Dealing With Old Age
Posted on December 6, 2010Nobody wants to get old, but few want to die young. So every birthday, we all just fondly remember the good old days as we thank our lucky stars that we made it another year.
Retirement policy in this country (and in the world) needs another look.
More and more people are living to 100 years. If someone retires at 60 and lives to a hundred, that means they are retired for about the same amount of years as they worked.
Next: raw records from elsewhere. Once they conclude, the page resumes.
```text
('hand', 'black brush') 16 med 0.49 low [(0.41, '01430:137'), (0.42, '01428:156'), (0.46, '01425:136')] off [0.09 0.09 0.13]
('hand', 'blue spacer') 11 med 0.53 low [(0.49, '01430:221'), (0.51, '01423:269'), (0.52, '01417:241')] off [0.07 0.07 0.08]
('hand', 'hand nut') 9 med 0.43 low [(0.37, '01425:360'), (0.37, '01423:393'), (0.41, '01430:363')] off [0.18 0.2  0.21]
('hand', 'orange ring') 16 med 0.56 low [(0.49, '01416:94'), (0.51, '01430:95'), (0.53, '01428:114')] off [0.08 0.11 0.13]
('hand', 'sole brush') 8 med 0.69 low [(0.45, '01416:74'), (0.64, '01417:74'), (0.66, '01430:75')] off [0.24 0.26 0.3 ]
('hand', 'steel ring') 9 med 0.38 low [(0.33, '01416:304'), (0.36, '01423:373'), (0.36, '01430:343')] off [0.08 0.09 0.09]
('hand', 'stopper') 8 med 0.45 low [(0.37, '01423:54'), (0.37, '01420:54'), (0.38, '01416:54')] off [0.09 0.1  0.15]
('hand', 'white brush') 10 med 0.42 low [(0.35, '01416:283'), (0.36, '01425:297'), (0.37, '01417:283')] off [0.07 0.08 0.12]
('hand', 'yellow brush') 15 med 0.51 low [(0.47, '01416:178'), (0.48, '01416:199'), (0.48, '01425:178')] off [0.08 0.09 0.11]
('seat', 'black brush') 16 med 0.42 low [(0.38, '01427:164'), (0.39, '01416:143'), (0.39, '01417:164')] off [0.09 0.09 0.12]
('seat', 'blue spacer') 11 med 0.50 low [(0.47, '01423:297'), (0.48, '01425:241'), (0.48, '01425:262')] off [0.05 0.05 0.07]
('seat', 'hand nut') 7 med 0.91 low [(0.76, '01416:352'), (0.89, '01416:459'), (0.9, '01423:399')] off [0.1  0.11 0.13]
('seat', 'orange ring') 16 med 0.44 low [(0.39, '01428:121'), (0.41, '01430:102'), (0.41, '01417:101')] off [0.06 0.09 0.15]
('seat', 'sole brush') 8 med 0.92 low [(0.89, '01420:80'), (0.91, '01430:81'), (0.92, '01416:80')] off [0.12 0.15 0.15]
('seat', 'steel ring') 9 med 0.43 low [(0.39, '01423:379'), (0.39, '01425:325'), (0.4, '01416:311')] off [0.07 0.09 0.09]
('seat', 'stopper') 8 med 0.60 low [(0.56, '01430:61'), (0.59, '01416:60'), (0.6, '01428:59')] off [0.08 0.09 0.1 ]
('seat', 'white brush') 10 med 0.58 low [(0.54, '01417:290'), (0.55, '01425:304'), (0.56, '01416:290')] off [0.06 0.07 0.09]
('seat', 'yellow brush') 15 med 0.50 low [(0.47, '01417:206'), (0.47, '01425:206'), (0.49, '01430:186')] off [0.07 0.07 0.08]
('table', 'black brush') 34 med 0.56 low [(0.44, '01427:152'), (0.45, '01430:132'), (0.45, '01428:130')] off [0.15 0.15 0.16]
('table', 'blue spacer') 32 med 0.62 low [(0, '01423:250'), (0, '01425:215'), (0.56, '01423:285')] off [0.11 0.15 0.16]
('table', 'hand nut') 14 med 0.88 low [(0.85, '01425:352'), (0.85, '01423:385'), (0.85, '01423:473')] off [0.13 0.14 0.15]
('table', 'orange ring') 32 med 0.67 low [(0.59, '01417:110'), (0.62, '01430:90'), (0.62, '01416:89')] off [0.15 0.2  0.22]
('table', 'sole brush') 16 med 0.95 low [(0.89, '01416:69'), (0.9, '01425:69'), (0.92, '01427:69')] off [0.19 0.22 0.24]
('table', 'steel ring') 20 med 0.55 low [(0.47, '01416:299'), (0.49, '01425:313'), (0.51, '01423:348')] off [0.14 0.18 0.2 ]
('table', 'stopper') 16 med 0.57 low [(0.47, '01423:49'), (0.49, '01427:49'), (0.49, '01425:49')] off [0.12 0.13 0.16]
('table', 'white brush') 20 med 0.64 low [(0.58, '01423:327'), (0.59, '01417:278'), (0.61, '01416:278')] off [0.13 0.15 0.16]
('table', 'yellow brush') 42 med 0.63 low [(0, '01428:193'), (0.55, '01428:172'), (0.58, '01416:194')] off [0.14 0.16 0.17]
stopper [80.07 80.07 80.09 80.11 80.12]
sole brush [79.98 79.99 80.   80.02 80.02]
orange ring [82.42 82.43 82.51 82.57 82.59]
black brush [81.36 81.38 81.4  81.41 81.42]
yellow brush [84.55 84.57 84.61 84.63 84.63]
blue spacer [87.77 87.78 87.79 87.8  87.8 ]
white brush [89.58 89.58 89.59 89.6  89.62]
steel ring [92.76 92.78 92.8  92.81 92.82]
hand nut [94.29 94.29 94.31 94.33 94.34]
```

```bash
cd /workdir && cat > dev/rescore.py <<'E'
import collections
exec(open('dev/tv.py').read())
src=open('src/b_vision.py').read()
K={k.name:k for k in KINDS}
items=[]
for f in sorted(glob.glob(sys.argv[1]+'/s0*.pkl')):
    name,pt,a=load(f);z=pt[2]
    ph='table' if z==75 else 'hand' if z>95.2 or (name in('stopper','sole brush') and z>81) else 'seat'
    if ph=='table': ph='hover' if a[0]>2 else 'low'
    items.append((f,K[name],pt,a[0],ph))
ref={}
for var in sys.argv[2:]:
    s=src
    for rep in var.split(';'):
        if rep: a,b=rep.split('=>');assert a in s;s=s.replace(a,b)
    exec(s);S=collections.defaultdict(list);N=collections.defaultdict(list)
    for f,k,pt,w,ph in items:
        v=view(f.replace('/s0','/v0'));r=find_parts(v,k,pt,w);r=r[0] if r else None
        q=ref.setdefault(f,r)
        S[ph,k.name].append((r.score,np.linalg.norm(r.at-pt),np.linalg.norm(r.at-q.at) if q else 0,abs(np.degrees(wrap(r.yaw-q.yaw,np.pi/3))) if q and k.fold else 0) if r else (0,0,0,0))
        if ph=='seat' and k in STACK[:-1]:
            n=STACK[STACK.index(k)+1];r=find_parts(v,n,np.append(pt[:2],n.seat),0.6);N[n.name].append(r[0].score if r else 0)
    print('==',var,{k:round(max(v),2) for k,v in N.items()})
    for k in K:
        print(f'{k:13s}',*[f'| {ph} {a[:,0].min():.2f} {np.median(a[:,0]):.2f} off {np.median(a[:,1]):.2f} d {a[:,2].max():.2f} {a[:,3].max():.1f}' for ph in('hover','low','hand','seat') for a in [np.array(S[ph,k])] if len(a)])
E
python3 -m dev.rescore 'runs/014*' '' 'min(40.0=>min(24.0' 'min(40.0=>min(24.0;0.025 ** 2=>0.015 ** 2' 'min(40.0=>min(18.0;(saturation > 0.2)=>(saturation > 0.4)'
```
The kicker is that they probably only had their top earnings in about 10 of those years.
If you did a poll of 70 year olds and asked them the question what is your biggest concern, I bet you a fairly high percentage of them would say, “outliving my money.”
That ain’t how it is supposed to be.
Social Security and Medicare have been wonderful programs for a lot of people who rely on these programs to keep them alive for their golden years. But these programs, especially Medicare, are becoming economically unsustainable for this country.
We can’t afford to pay to keep every 90 year old alive for another year with every medicine and procedure known to man and then also pay for our military, especially if we have 20 million 90 year olds hanging around. We just can’t.
But we have a moral dilemma that nobody wants to address. We can’t afford to pay for the health care of all of these people, but morally we can’t afford to let them just die.
Robert Samualson hits on this in his column in the Post today (http://www.washingtonpost.com/wp-dyn/content/article/2010/12/05/AR2010120503303.html?hpid=opinionsbox1) “What the Deficit Commission Left Out”: Modern democracies have created a new morality. Government benefits, once conferred, cannot be revoked. People expect them and consider them property rights. Just as government cannot randomly confiscate property, it cannot withdraw benefits without violating a moral code. The old-fashioned idea that government policies should serve the "national interest" has given way to inertia and squatters' rights. One task of the National Commission on Fiscal Responsibility and Reform - co-chaired by Erskine Bowles and Alan Simpson - was to discredit this self-serving morality. Otherwise, changing the budget will be hard, maybe impossible. If everyone feels morally entitled to existing benefits and tax breaks, public opinion will remain hopelessly muddled: desirous in the abstract of curbing budget deficits but adamant about keeping all of Social Security, Medicare and everything else. Politicians will be scared to make tough decisions for fear of voter reprisals. Unfortunately, Bowles and Simpson ducked this political challenge.”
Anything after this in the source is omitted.